Dans le cas vénézuélien, M. Trump n’est pas le seul à ne pas avoir respecté le droit international.
M. Maduro est l’héritier de monsieur Chavez.
Ce dernier avait décidé de nationaliser les infrastructures pétrolières de son pays.
Celles-ci étaient majoritairement la propriété d’Exxon, de Chevron (donc d’Axa, qui est un de ses principaux actionnaires institutionnels… ce qui ne ressort pas de façon flagrante de ses rapports « ESG ») et, dans bine une moindre mesure, du « français » Total (qui a, lui, plus de 55% d’actionnaires étrangers, essentiellement anglo-américains).
Lorsqu’un pays nationalise des usines, il est supposé indemniser les propriétaires desdites usines. Ça tombe sous le sens, et c’est prévu par le droit international.
Pour pétrole, il y a une procédure particulière : les investisseurs peuvent demander à être payés en Royalties, sur chaque litre qui sort. Ils ne perçoivent pas une vaste somme en une fois, mais sont gagnants sur el long terme… quand l’accord est respecté.
En l’occurrence, Monsieur Maduro avait nationalisé de façon « sauvage », c’est-à-dire en refusant d’indemniser qui que soit si peu que ce soit.

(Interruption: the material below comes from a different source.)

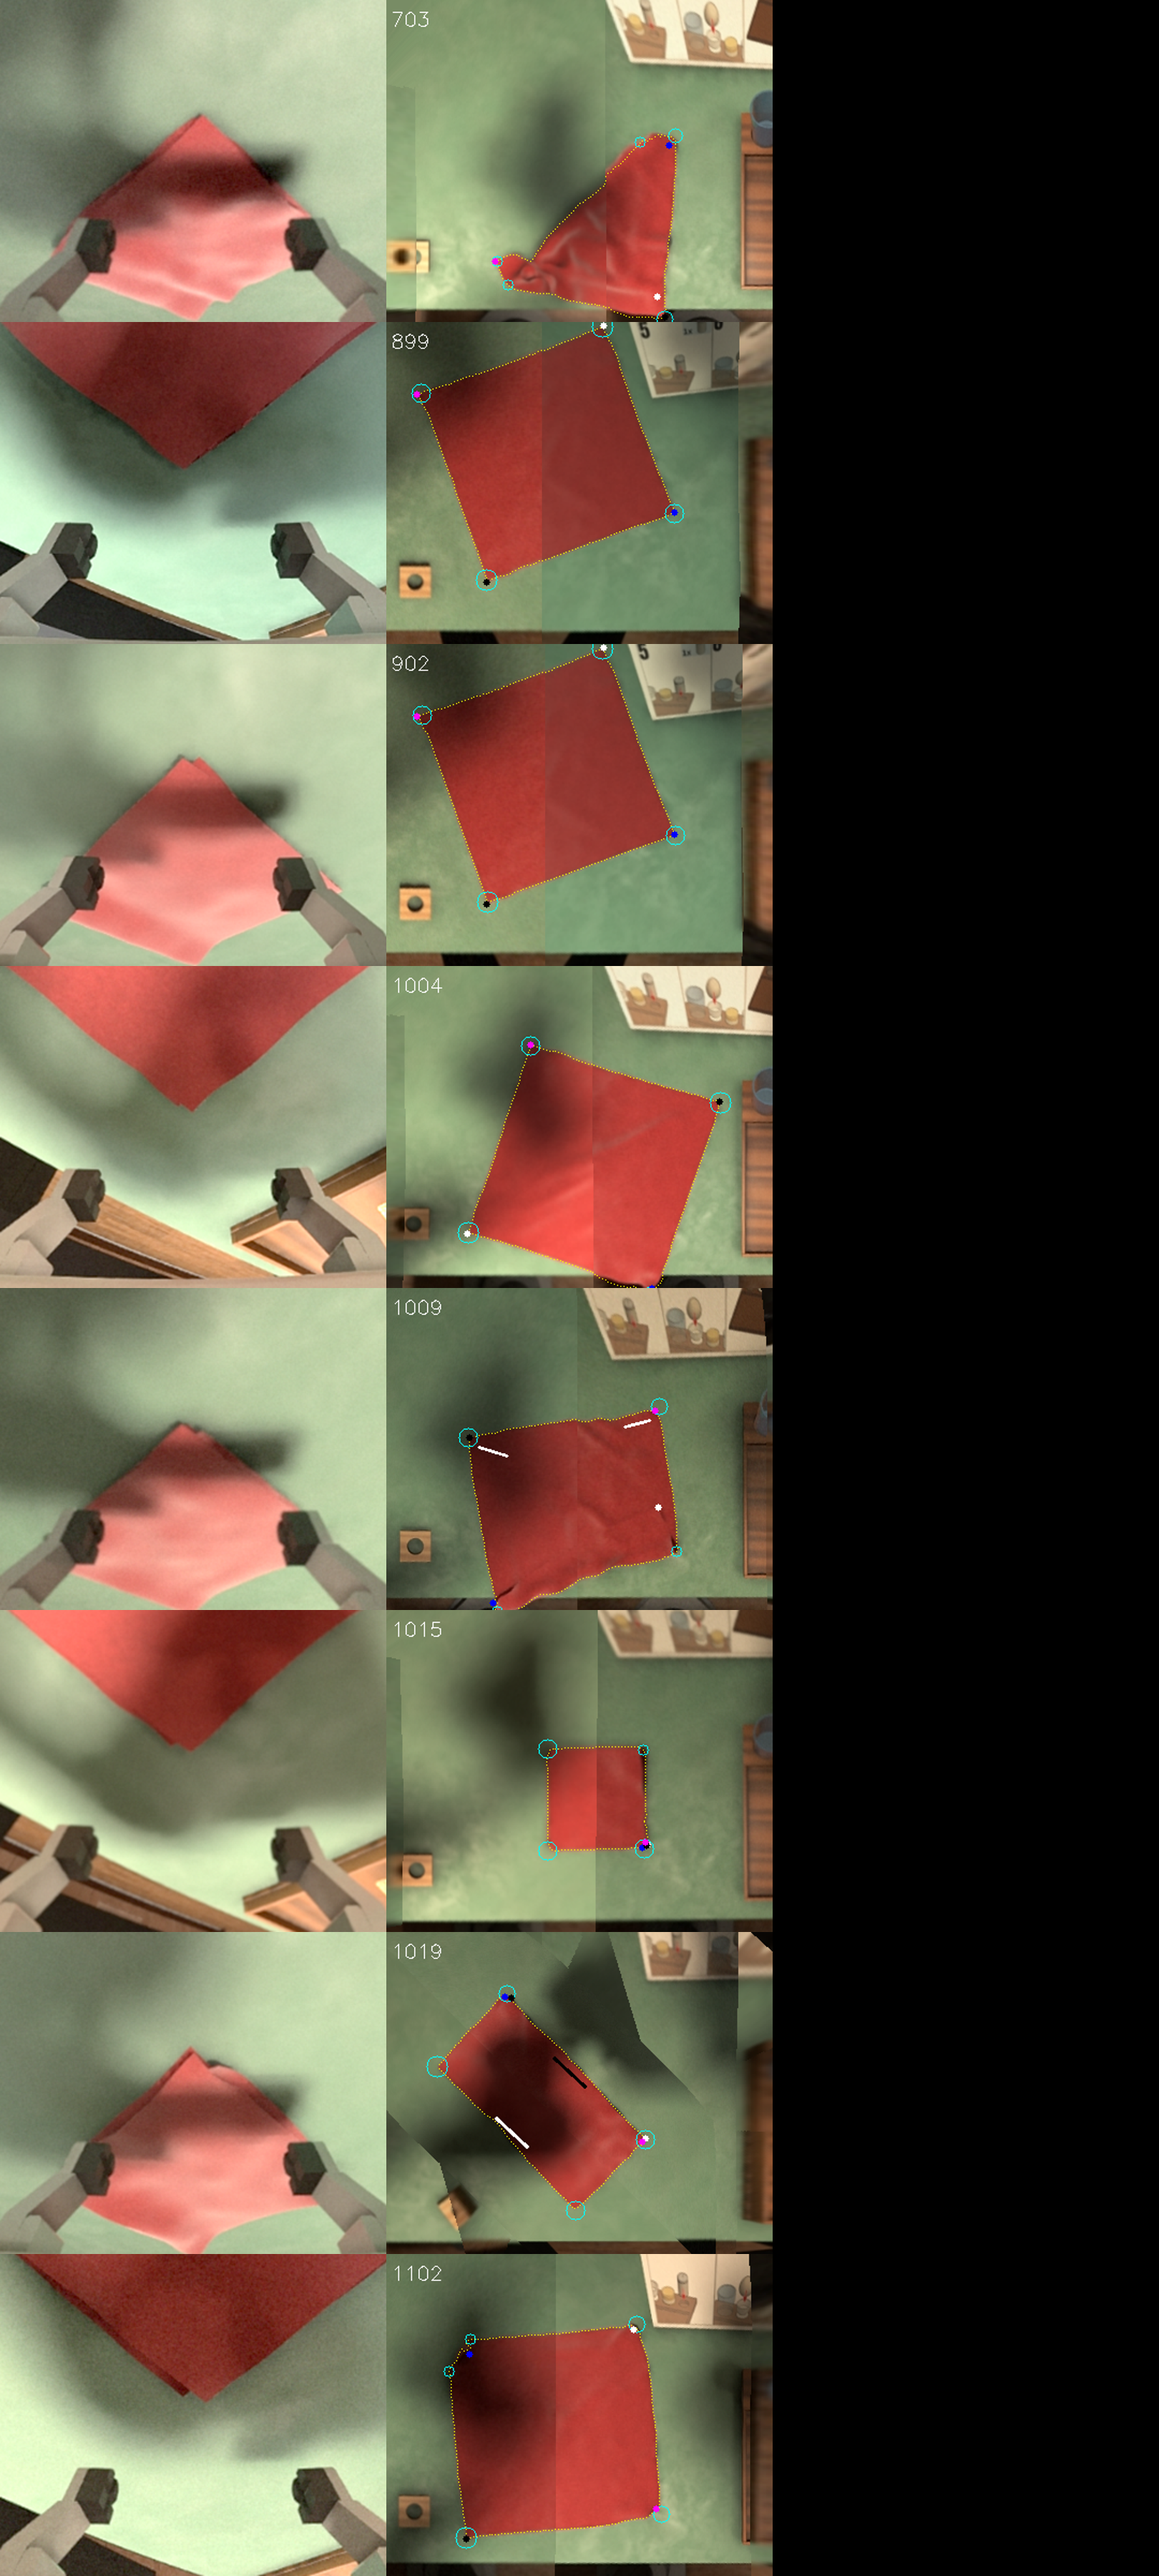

En conséquence de quoi, les Américains avaient décrété un embargo sur le pays qui explique en partie la quasi-famine de la population et les scènes de lièsse… alors que, dans l’immédiat, l’embargo est maintenu.
Ne pouvaient passer que les bateaux pour lesquels, contraint et forcé, l’Etat Vénézuélien payait les Royalties.
A la base, l’augmentation croissante de la présence de la marine américaine dans le coin depuis de nombreuses années venait de ce que nombre de bateaux agissant en flotte fantôme, sous des pavillons de complaisance ou transportant officiellement autre chose que du pétrole participaient activement au contournement de l’embargo.
Je trouve assez sidérant que personne, aucun juriste n’explique ça !
Au total, et c’est bien triste pour les vénézuéliens, mais du point de vue du droit international, en tous cas, le Venezuela ressemble plus à un quartier de Chicago où des Gangsters règlent leurs comptes qu’à une zone de droit.